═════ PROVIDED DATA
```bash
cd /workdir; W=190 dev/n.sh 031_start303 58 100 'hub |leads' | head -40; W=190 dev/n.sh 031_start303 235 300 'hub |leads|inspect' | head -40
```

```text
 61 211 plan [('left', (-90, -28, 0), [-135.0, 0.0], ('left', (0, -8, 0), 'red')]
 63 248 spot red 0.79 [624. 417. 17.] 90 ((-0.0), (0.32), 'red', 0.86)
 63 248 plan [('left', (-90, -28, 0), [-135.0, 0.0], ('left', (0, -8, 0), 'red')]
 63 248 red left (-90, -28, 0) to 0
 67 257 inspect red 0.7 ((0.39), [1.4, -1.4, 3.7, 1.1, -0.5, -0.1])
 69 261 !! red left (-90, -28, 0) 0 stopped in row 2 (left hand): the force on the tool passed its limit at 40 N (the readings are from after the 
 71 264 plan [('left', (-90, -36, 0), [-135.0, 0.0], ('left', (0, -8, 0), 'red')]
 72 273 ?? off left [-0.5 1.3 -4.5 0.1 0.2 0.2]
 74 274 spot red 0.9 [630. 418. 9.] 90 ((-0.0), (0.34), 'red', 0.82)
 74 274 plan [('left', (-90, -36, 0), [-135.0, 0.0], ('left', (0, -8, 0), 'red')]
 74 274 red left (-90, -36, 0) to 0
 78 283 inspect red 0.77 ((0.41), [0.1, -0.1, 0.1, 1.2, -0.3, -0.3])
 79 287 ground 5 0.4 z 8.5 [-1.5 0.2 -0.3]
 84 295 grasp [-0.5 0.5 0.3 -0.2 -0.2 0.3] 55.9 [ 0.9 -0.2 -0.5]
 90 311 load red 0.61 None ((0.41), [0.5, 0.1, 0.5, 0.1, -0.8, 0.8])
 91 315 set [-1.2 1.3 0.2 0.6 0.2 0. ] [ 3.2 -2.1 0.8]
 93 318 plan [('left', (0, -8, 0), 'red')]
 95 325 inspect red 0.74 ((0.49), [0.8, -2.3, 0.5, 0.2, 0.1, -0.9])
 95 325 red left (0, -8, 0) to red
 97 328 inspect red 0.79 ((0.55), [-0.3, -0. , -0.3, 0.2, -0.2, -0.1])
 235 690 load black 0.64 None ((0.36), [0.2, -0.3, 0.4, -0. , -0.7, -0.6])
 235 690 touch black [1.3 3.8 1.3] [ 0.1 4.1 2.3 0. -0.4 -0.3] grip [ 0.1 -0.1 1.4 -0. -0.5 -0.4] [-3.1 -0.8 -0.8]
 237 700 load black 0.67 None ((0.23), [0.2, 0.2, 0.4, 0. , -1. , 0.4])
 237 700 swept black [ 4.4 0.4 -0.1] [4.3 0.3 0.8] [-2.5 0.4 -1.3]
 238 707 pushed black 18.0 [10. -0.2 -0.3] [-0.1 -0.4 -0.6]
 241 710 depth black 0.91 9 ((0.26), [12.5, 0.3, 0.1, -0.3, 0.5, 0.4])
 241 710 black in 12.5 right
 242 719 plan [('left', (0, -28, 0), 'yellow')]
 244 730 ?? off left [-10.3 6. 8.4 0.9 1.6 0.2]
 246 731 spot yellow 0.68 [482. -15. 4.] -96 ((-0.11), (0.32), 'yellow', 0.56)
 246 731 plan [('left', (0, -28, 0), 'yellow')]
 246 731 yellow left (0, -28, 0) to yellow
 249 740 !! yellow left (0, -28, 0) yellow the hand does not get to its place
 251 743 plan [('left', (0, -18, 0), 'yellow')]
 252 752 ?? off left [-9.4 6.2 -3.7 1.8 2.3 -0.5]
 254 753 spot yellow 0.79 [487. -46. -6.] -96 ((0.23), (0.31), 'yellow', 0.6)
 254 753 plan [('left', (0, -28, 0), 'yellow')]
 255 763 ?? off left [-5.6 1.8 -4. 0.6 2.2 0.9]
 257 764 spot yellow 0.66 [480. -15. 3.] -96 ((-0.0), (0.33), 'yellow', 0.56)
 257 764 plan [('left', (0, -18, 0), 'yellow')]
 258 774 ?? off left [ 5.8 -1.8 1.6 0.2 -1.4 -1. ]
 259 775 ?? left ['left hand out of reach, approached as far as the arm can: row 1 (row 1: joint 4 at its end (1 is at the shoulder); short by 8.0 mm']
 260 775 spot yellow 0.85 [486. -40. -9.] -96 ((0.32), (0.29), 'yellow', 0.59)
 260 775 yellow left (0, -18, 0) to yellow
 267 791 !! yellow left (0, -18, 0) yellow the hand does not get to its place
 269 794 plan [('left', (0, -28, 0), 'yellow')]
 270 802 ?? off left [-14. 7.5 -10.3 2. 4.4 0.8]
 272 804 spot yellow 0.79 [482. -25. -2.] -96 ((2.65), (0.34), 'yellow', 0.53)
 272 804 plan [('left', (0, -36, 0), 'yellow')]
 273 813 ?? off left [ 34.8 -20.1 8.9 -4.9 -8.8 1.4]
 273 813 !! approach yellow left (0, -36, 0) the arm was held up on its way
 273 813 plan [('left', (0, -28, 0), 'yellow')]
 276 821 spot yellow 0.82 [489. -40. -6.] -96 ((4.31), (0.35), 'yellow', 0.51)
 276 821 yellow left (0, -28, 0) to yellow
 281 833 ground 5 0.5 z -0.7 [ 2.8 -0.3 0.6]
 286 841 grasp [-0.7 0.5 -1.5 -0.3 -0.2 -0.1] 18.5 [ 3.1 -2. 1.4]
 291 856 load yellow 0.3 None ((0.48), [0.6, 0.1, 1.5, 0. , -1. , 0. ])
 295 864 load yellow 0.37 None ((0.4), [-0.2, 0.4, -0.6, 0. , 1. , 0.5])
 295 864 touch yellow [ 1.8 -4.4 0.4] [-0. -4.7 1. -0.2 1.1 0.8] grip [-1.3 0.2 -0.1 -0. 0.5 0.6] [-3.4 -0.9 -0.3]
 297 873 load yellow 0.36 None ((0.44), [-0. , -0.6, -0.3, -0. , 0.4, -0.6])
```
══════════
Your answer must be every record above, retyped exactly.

```bash
cd /workdir; W=190 dev/n.sh 031_start303 58 100 'hub |leads' | head -40; W=190 dev/n.sh 031_start303 235 300 'hub |leads|inspect' | head -40
```

```text
 61 211 plan [('left', (-90, -28, 0), [-135.0, 0.0], ('left', (0, -8, 0), 'red')]
 63 248 spot red 0.79 [624. 417. 17.] 90 ((-0.0), (0.32), 'red', 0.86)
 63 248 plan [('left', (-90, -28, 0), [-135.0, 0.0], ('left', (0, -8, 0), 'red')]
 63 248 red left (-90, -28, 0) to 0
 67 257 inspect red 0.7 ((0.39), [1.4, -1.4, 3.7, 1.1, -0.5, -0.1])
 69 261 !! red left (-90, -28, 0) 0 stopped in row 2 (left hand): the force on the tool passed its limit at 40 N (the readings are from after the 
 71 264 plan [('left', (-90, -36, 0), [-135.0, 0.0], ('left', (0, -8, 0), 'red')]
 72 273 ?? off left [-0.5 1.3 -4.5 0.1 0.2 0.2]
 74 274 spot red 0.9 [630. 418. 9.] 90 ((-0.0), (0.34), 'red', 0.82)
 74 274 plan [('left', (-90, -36, 0), [-135.0, 0.0], ('left', (0, -8, 0), 'red')]
 74 274 red left (-90, -36, 0) to 0
 78 283 inspect red 0.77 ((0.41), [0.1, -0.1, 0.1, 1.2, -0.3, -0.3])
 79 287 ground 5 0.4 z 8.5 [-1.5 0.2 -0.3]
 84 295 grasp [-0.5 0.5 0.3 -0.2 -0.2 0.3] 55.9 [ 0.9 -0.2 -0.5]
 90 311 load red 0.61 None ((0.41), [0.5, 0.1, 0.5, 0.1, -0.8, 0.8])
 91 315 set [-1.2 1.3 0.2 0.6 0.2 0. ] [ 3.2 -2.1 0.8]
 93 318 plan [('left', (0, -8, 0), 'red')]
 95 325 inspect red 0.74 ((0.49), [0.8, -2.3, 0.5, 0.2, 0.1, -0.9])
 95 325 red left (0, -8, 0) to red
 97 328 inspect red 0.79 ((0.55), [-0.3, -0. , -0.3, 0.2, -0.2, -0.1])
 235 690 load black 0.64 None ((0.36), [0.2, -0.3, 0.4, -0. , -0.7, -0.6])
 235 690 touch black [1.3 3.8 1.3] [ 0.1 4.1 2.3 0. -0.4 -0.3] grip [ 0.1 -0.1 1.4 -0. -0.5 -0.4] [-3.1 -0.8 -0.8]
 237 700 load black 0.67 None ((0.23), [0.2, 0.2, 0.4, 0. , -1. , 0.4])
 237 700 swept black [ 4.4 0.4 -0.1] [4.3 0.3 0.8] [-2.5 0.4 -1.3]
 238 707 pushed black 18.0 [10. -0.2 -0.3] [-0.1 -0.4 -0.6]
 241 710 depth black 0.91 9 ((0.26), [12.5, 0.3, 0.1, -0.3, 0.5, 0.4])
 241 710 black in 12.5 right
 242 719 plan [('left', (0, -28, 0), 'yellow')]
 244 730 ?? off left [-10.3 6. 8.4 0.9 1.6 0.2]
 246 731 spot yellow 0.68 [482. -15. 4.] -96 ((-0.11), (0.32), 'yellow', 0.56)
 246 731 plan [('left', (0, -28, 0), 'yellow')]
 246 731 yellow left (0, -28, 0) to yellow
 249 740 !! yellow left (0, -28, 0) yellow the hand does not get to its place
 251 743 plan [('left', (0, -18, 0), 'yellow')]
 252 752 ?? off left [-9.4 6.2 -3.7 1.8 2.3 -0.5]
 254 753 spot yellow 0.79 [487. -46. -6.] -96 ((0.23), (0.31), 'yellow', 0.6)
 254 753 plan [('left', (0, -28, 0), 'yellow')]
 255 763 ?? off left [-5.6 1.8 -4. 0.6 2.2 0.9]
 257 764 spot yellow 0.66 [480. -15. 3.] -96 ((-0.0), (0.33), 'yellow', 0.56)
 257 764 plan [('left', (0, -18, 0), 'yellow')]
 258 774 ?? off left [ 5.8 -1.8 1.6 0.2 -1.4 -1. ]
 259 775 ?? left ['left hand out of reach, approached as far as the arm can: row 1 (row 1: joint 4 at its end (1 is at the shoulder); short by 8.0 mm']
 260 775 spot yellow 0.85 [486. -40. -9.] -96 ((0.32), (0.29), 'yellow', 0.59)
 260 775 yellow left (0, -18, 0) to yellow
 267 791 !! yellow left (0, -18, 0) yellow the hand does not get to its place
 269 794 plan [('left', (0, -28, 0), 'yellow')]
 270 802 ?? off left [-14. 7.5 -10.3 2. 4.4 0.8]
 272 804 spot yellow 0.79 [482. -25. -2.] -96 ((2.65), (0.34), 'yellow', 0.53)
 272 804 plan [('left', (0, -36, 0), 'yellow')]
 273 813 ?? off left [ 34.8 -20.1 8.9 -4.9 -8.8 1.4]
 273 813 !! approach yellow left (0, -36, 0) the arm was held up on its way
 273 813 plan [('left', (0, -28, 0), 'yellow')]
 276 821 spot yellow 0.82 [489. -40. -6.] -96 ((4.31), (0.35), 'yellow', 0.51)
 276 821 yellow left (0, -28, 0) to yellow
 281 833 ground 5 0.5 z -0.7 [ 2.8 -0.3 0.6]
 286 841 grasp [-0.7 0.5 -1.5 -0.3 -0.2 -0.1] 18.5 [ 3.1 -2. 1.4]
 291 856 load yellow 0.3 None ((0.48), [0.6, 0.1, 1.5, 0. , -1. , 0. ])
 295 864 load yellow 0.37 None ((0.4), [-0.2, 0.4, -0.6, 0. , 1. , 0.5])
 295 864 touch yellow [ 1.8 -4.4 0.4] [-0. -4.7 1. -0.2 1.1 0.8] grip [-1.3 0.2 -0.1 -0. 0.5 0.6] [-3.4 -0.9 -0.3]
 297 873 load yellow 0.36 None ((0.44), [-0. , -0.6, -0.3, -0. , 0.4, -0.6])
```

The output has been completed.